Hundreds of Sunni Muslim families fled Syria's coastal town of Banias on Saturday, fearing further sectarian violence after fighters loyal to President Bashar al-Assad killed dozens of people overnight, according to activists.
The activists said the killings in the Ras al-Nabaa district of Banias took place two days after state forces and pro-Assad militias killed at least 50 Sunnis in the nearby village of Baida.
The Syrian Observatory for Human Rights, a pro-opposition monitoring group, posted online a video showing the bodies of 10 people it said were killed in Ras al-Nabaa - half of them children.
Some were lying in pools of blood, and one toddler was covered in burns, her clothes singed and her legs charred.
Activist reports and videos on the killings could not be independently verified as the Syrian government restricts access for independent media.
The two-year-old uprising against four decades of Assad family rule has been led by Syria's Sunni Muslim majority, and sectarian clashes and alleged massacres have become increasingly common in a conflict that has killed more than 70,000 people.
Minorities such as the Alawites, an offshoot of Shi'ite Islam, have largely stood behind Assad, who is from the Alawite sect.
Banias is a Sunni pocket in the midst of a large Alawite enclave on Syria's Mediterranean coast, and activists in the area accuse militias loyal to Assad of ethnic cleansing.
"I estimate that hundreds of families left and headed for nearby towns like Jableh and Tartous," said Rami Abdelrahman, head of the British-based Syrian Observatory.
"But now the army is turning people back at the checkpoints outside the town, telling them to go back to Banias, that nothing is wrong. There are also announcements going out on mosque loud speakers telling people to return home."
Another video posted online by activists showed what they said were the bodies of 20 people killed in Banias overnight, all from the same family, including women and nine children.
The Observatory blamed the killings on the National Defence Forces (NDF), a new paramilitary group made up mostly of fighters from minorities that back Assad.
Trained and often directed by the military, the NDF describes itself as a reserve force for the army. The group has taken over the regionalised role of more informal Alawite militias known as shabbiha, which were accused of previous massacres of Sunnis.

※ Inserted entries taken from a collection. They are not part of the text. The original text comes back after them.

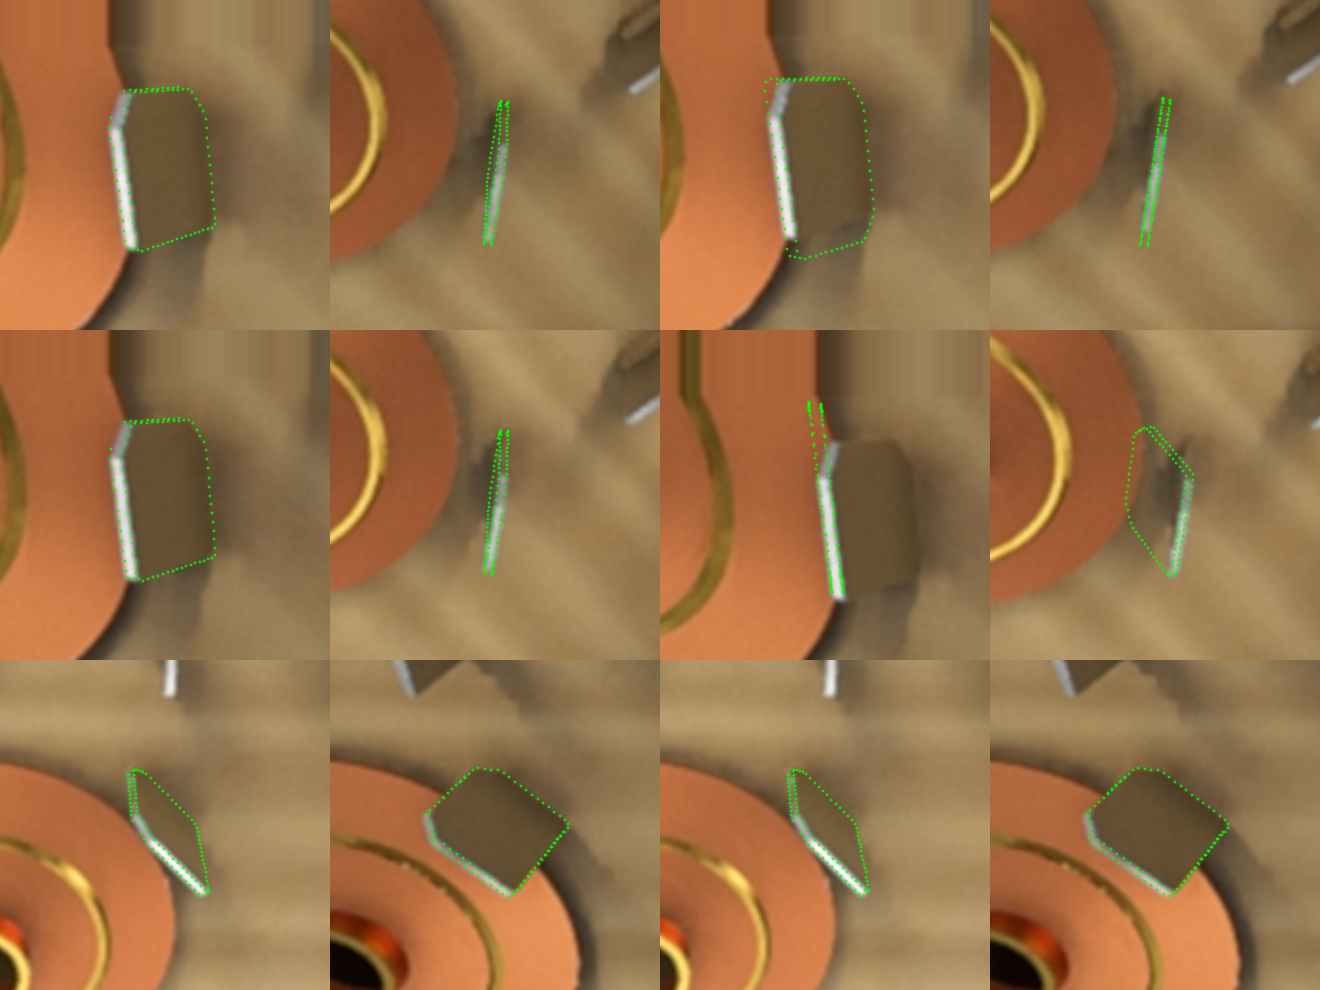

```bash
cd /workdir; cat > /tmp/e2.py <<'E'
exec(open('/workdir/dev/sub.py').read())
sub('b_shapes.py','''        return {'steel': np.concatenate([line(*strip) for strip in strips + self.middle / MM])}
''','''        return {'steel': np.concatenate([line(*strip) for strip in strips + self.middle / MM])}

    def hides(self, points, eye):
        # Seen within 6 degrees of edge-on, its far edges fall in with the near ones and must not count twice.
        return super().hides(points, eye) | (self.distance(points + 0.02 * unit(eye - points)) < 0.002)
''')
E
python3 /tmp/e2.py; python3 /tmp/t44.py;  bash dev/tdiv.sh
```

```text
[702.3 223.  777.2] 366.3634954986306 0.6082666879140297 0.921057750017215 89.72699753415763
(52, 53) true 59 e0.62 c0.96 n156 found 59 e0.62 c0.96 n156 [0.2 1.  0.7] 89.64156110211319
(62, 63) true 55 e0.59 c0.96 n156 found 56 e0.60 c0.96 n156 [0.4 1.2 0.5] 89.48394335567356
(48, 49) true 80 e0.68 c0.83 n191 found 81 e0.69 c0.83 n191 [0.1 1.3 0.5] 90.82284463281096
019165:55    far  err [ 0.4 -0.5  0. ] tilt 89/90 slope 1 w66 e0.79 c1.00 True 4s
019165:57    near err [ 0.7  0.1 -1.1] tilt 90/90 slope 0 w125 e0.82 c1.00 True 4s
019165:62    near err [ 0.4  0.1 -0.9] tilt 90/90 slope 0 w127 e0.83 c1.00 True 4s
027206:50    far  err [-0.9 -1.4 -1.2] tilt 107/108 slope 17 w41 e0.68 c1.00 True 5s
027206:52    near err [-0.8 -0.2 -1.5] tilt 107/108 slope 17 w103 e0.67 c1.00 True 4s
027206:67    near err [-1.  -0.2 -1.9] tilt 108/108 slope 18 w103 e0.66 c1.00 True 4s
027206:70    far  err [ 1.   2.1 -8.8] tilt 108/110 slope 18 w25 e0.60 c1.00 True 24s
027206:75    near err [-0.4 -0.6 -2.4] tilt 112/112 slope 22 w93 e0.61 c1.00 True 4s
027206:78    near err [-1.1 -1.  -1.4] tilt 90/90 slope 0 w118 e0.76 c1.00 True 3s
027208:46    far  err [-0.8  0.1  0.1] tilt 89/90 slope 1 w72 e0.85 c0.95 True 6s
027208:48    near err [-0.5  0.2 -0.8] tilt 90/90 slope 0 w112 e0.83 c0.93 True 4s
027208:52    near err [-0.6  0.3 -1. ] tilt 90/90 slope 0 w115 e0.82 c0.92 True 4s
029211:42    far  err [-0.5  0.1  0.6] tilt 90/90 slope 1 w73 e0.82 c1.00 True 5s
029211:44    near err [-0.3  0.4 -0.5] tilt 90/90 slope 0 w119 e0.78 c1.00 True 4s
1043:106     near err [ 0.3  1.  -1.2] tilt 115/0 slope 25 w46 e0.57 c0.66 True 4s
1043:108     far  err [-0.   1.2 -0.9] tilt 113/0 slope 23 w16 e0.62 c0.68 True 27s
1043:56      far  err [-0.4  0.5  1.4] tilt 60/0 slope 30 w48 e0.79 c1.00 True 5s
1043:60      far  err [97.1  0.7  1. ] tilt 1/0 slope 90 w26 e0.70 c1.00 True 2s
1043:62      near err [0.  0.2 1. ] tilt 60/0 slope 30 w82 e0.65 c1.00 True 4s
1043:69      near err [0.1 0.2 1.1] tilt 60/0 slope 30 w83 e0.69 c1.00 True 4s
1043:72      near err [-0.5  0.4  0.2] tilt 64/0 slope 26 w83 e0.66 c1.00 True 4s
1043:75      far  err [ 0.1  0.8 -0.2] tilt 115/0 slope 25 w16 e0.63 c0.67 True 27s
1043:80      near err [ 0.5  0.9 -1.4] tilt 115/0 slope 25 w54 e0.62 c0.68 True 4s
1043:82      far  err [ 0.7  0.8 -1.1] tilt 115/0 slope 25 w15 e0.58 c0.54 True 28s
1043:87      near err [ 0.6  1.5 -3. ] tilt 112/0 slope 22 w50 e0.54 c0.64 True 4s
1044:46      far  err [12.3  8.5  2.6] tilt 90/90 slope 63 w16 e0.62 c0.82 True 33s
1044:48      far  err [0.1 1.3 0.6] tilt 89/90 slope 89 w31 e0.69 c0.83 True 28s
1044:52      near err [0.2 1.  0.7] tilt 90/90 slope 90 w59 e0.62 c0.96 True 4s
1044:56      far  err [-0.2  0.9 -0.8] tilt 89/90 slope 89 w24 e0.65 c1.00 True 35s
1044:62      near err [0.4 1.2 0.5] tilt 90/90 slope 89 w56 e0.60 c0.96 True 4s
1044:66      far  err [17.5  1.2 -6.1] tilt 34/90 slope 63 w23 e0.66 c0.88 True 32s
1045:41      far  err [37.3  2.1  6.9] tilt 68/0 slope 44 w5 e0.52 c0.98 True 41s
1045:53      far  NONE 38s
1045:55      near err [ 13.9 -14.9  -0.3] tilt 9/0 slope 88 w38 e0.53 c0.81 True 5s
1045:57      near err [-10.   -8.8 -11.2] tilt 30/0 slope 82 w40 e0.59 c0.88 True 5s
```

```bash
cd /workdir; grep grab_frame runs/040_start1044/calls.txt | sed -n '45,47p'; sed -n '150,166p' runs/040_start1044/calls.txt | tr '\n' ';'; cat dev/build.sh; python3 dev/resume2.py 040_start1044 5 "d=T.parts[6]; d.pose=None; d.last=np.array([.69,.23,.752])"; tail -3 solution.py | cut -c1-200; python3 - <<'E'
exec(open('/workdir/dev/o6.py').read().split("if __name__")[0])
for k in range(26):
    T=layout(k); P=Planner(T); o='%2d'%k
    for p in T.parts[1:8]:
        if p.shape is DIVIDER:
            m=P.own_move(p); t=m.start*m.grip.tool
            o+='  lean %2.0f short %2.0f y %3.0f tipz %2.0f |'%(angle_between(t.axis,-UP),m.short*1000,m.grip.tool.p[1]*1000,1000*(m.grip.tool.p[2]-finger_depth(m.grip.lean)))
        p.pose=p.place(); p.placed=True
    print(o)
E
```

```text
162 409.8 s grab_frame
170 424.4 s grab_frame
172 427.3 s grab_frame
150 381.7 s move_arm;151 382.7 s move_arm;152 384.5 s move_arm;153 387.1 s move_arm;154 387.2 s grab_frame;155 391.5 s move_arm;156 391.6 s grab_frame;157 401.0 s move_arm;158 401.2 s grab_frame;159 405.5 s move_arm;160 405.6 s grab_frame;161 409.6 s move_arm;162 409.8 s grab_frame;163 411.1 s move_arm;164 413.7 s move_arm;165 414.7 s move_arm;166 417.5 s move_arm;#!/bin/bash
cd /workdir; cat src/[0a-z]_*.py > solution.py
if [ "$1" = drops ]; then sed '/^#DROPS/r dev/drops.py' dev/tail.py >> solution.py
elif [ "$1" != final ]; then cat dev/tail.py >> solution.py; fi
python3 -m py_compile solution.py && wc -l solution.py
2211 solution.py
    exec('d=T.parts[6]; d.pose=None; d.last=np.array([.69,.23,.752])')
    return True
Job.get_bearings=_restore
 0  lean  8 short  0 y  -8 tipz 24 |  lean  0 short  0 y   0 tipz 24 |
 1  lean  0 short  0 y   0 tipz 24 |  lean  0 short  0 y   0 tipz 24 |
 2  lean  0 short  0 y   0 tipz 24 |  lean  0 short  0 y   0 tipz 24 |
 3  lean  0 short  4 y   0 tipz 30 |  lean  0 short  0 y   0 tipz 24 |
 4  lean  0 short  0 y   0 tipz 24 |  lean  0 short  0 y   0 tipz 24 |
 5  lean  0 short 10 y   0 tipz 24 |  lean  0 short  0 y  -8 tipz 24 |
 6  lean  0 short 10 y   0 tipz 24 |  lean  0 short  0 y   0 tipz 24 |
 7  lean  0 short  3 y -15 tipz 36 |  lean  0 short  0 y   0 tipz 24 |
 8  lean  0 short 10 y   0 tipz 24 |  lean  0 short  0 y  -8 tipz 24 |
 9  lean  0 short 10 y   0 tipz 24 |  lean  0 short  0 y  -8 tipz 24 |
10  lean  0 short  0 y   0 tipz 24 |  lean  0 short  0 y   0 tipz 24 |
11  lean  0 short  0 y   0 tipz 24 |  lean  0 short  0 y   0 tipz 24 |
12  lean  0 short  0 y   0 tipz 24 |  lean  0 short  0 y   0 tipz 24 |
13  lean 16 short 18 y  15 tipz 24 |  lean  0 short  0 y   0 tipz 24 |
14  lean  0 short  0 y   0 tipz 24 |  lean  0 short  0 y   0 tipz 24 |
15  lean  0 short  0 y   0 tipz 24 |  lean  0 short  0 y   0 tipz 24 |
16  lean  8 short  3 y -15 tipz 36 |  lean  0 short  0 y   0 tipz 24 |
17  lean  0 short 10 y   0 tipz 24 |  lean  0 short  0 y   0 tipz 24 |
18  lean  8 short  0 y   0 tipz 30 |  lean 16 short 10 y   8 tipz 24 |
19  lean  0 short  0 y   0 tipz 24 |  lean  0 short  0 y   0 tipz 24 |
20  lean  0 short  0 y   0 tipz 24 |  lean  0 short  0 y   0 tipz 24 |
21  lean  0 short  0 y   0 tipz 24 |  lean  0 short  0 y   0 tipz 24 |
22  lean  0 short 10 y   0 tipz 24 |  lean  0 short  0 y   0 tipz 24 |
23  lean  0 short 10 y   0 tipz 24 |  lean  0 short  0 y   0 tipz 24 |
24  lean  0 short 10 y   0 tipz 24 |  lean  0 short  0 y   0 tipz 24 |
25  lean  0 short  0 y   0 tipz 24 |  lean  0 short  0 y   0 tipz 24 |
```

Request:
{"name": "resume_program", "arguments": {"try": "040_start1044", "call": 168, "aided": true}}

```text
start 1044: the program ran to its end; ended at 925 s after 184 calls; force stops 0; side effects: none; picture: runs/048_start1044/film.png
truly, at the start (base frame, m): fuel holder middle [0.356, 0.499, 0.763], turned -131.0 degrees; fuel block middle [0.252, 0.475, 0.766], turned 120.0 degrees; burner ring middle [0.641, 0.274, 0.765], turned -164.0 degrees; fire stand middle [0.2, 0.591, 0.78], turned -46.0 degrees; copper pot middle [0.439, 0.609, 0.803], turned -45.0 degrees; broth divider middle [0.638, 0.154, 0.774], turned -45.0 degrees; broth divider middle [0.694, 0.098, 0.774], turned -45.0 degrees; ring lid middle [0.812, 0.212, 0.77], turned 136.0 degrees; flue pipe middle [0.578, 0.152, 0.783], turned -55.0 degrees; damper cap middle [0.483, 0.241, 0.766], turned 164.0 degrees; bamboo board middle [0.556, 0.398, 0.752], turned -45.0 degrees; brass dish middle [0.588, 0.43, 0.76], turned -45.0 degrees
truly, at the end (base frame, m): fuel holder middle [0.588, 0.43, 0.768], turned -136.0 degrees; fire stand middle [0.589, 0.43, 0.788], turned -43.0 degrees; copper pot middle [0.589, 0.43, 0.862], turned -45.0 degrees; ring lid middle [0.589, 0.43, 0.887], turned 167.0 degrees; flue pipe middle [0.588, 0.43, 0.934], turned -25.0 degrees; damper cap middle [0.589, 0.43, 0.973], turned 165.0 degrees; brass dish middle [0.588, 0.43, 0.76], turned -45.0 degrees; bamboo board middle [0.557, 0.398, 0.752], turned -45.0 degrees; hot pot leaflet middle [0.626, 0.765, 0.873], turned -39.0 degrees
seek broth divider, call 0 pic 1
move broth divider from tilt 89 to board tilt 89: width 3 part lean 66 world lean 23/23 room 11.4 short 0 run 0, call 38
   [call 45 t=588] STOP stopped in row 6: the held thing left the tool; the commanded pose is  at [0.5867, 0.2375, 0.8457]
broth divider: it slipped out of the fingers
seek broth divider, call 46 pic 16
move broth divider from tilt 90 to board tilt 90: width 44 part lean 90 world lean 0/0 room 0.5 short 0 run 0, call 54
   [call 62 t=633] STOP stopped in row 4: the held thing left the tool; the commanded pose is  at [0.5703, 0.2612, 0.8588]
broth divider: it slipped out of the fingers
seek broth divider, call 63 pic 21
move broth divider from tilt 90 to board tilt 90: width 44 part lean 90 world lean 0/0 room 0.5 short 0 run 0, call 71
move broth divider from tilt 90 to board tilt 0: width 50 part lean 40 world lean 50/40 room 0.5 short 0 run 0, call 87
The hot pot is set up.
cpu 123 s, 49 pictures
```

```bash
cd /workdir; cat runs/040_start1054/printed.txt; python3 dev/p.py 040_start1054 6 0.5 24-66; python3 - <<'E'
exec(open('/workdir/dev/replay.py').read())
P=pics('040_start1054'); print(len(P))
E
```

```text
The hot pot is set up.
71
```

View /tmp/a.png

On Thursday the Observatory reported the alleged killings in the village of Baida, just outside Banias. It said it had documented the names of 50 people killed but that it believed the final death toll could be between 100 and 200.
The group, which has a network of activists across Syria, declined to give a death toll for the killings in Banias.
Banias and Baida were the sites of some of the first sectarian clashes, when shabbiha fighters attacked Sunni street protesters in the first few months of the uprising, killing several people.
The hardline Sunni Islamist group Ahrar al-Sham published a video on Saturday of its fighters launching rockets they said were aimed at the village of Qurdaha, the birthplace of Assad's father, Hafez al-Assad, who ruled Syria for more than 30 years.
They said the attack was a response for the killings in Baida and Banias.